Przez Lublin przewijały się tysiące uciekinierów z zachodniej Polski. Zajmowali wszystkie drogi i każdy kawałek wolnego miejsca. Było jednak jeszcze w miarę spokojnie, Władysław więc postarał się o przepustkę, by odwiedzić w Krężnicy rodzinę.

- Wsiadłem na rower, ale wtedy drogi były zupełnie inne niż dziś. Wszędzie kocie łby, więc jazda na rowerze nie była łatwa i zabierała dużo czasu. Jechałem pod prąd tłumowi, który uciekał zza Wisły. Dotarłem do domu. Na naszym podwórku było pełno ludzi. Mama starała się wszystkich ugościć. Ludzie byli wymęczeni, ale miejscowi starali się im pomóc, jak tylko można. Byłem wtedy w domu może dwie godziny. Serce się ściskało, ale chciałem wracać do jednostki, niepewny, co się może wydarzyć - opowiadał.
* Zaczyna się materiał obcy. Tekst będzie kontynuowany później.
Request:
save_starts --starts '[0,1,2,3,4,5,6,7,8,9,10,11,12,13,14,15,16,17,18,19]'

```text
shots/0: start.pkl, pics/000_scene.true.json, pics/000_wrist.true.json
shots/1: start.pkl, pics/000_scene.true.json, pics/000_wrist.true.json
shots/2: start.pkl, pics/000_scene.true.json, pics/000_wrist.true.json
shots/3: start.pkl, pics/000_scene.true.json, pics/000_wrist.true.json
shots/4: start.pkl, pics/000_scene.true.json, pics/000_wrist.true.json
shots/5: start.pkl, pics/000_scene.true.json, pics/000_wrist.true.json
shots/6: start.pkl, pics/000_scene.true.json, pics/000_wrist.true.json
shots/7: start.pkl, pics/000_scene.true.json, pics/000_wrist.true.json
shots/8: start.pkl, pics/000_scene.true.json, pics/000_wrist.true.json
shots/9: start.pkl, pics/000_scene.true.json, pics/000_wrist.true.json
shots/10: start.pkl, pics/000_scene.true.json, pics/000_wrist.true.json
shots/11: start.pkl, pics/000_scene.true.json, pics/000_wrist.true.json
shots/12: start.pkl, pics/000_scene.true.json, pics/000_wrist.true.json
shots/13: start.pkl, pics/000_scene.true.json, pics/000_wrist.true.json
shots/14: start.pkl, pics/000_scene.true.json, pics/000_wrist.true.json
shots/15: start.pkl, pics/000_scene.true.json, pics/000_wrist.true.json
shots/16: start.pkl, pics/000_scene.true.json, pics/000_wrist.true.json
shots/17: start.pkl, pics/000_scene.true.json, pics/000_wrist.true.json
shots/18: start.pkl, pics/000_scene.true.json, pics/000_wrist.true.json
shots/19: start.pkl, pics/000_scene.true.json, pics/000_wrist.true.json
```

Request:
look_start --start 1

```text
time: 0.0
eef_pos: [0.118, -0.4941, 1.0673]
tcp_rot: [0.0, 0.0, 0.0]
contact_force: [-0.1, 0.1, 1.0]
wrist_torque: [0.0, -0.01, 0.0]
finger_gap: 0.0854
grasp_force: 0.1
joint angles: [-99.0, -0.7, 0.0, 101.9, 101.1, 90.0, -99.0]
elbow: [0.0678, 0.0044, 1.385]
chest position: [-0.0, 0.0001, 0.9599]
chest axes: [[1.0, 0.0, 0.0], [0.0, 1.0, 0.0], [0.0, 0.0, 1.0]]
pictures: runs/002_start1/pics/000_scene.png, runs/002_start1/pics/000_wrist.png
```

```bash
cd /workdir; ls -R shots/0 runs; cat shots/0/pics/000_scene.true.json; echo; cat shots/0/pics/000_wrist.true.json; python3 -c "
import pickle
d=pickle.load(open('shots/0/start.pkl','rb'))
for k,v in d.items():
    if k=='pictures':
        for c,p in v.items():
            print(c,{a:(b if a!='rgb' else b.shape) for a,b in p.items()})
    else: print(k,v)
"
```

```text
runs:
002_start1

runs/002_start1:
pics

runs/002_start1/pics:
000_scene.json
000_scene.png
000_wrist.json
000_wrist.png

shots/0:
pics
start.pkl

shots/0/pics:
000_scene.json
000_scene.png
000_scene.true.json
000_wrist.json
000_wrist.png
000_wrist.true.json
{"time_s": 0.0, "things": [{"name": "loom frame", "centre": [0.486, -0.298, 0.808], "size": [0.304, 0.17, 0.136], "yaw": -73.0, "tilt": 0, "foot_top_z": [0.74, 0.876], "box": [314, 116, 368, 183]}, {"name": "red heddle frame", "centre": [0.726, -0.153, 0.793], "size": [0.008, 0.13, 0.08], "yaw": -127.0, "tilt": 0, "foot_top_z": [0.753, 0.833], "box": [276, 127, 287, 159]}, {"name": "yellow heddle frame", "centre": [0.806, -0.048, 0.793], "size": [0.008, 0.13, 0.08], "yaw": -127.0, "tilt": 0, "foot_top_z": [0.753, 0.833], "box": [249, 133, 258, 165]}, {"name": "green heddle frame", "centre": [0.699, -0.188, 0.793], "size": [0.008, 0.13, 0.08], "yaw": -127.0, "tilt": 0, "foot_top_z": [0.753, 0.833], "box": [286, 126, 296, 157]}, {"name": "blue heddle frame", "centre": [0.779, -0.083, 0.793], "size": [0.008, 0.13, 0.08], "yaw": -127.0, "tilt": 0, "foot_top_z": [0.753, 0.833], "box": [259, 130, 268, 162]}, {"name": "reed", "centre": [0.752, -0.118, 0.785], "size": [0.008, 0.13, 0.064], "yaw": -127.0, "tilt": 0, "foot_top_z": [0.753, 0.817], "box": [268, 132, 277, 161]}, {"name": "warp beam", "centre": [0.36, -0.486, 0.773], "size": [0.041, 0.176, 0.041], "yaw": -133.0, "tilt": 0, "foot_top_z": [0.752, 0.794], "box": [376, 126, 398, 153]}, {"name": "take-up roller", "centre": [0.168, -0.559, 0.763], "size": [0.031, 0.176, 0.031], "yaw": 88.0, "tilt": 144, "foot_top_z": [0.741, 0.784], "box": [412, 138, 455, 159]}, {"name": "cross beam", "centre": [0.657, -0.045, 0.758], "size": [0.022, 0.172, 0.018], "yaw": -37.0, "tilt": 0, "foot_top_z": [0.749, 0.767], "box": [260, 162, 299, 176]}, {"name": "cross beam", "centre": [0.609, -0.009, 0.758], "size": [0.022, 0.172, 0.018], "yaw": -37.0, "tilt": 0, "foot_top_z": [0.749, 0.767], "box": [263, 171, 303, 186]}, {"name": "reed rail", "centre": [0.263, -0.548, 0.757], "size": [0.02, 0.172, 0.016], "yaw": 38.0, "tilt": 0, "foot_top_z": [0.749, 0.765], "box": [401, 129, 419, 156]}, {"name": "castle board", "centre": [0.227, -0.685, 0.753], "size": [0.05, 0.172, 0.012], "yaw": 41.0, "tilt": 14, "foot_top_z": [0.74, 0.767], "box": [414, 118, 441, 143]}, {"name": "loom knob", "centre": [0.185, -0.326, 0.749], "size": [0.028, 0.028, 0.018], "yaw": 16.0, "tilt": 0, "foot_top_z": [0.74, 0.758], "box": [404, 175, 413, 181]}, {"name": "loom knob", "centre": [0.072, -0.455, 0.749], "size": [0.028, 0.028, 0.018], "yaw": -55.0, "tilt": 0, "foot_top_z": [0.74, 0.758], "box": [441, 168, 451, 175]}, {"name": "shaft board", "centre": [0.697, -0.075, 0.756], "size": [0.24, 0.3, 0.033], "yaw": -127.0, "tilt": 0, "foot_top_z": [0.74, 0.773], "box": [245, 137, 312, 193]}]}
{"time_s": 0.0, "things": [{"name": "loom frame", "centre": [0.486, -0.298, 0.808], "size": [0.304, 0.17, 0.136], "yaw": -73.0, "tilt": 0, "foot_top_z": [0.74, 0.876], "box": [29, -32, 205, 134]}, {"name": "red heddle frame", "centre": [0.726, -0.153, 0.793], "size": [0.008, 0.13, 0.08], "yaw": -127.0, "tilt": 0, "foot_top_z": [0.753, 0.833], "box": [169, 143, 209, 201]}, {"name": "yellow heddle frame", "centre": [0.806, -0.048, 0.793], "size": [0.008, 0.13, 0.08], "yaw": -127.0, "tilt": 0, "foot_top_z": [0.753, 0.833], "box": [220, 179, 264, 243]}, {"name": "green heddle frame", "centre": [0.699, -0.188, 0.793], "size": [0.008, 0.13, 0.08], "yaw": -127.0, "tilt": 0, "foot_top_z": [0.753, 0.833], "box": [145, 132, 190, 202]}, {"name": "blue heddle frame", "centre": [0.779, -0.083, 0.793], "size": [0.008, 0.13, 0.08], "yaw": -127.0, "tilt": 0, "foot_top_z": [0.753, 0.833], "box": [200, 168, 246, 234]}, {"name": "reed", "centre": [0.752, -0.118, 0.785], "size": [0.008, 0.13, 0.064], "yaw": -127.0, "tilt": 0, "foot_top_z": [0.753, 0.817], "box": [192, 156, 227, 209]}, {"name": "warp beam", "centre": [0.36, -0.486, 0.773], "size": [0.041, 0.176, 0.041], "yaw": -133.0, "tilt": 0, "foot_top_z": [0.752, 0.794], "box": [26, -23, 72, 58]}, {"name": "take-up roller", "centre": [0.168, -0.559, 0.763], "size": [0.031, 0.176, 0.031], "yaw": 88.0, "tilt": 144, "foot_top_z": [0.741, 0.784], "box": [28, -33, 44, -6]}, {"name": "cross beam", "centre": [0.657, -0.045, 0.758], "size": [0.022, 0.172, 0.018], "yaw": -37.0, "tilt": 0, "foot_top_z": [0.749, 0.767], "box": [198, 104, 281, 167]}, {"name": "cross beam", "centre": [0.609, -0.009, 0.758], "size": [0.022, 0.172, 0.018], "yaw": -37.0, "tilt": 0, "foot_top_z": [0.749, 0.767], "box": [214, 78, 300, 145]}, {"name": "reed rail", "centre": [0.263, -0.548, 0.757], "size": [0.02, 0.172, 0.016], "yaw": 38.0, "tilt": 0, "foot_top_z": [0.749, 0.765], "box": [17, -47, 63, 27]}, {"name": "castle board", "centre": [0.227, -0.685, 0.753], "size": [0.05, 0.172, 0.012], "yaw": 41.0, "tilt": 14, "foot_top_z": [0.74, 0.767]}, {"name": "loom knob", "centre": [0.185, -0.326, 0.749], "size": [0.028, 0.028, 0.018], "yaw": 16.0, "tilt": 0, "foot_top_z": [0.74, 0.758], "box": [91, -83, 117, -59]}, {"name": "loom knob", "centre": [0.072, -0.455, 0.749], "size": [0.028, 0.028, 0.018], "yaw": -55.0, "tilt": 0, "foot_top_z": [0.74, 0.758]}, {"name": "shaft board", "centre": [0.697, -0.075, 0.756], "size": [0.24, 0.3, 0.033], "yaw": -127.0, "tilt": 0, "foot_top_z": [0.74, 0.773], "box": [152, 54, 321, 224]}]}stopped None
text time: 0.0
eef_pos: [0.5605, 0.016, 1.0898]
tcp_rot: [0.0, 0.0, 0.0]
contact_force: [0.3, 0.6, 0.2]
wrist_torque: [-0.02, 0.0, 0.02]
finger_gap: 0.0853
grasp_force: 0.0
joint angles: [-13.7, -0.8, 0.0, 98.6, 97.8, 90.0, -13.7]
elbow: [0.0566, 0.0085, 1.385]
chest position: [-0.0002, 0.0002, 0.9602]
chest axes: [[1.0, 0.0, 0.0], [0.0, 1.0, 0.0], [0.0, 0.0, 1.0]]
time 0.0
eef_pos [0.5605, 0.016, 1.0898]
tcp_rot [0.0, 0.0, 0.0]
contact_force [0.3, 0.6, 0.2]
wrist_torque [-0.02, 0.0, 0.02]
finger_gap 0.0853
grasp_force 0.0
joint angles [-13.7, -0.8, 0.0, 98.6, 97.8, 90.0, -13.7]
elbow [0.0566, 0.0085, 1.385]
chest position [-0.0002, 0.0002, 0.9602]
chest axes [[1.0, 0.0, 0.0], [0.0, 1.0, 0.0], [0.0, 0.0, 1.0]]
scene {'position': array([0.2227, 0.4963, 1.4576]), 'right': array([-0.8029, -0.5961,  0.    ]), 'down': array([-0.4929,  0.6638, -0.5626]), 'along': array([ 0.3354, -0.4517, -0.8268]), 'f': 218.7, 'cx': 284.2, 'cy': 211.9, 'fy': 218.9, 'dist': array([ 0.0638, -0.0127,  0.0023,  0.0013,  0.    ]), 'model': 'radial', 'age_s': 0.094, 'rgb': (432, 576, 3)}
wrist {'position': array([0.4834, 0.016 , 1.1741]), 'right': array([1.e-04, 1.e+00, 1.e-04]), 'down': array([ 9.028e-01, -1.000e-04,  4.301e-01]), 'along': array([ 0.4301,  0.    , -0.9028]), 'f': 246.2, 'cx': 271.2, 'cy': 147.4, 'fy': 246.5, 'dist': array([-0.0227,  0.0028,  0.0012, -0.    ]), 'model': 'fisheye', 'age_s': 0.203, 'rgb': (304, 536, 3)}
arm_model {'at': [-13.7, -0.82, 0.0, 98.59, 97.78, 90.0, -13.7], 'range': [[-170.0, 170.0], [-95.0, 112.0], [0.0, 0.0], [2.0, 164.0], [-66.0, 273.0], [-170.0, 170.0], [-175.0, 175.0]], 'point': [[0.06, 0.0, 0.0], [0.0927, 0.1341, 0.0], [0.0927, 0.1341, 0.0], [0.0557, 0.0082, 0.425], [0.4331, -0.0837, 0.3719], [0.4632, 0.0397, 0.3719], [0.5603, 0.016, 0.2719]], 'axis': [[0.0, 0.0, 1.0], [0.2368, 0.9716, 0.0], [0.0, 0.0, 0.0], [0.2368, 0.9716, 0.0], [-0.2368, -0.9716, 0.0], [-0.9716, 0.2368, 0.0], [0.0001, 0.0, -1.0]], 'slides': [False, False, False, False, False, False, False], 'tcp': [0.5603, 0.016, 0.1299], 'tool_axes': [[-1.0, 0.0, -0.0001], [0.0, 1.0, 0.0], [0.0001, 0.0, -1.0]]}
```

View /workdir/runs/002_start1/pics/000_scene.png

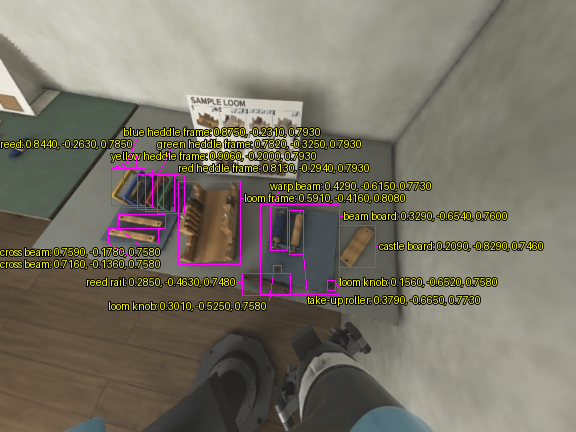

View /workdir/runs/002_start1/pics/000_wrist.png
Kontrolę nad miastem przejęło wojsko, organizując obronę. Na jej czele stanęli wówczas gen. Mieczysław Smorawiński i płk Piotr Bartak. Rozpoczęło się formowanie w Lublinie armii. Od miejscowości nazwano ją armią „Lublin”. Miasta niestety nie udało się uratować.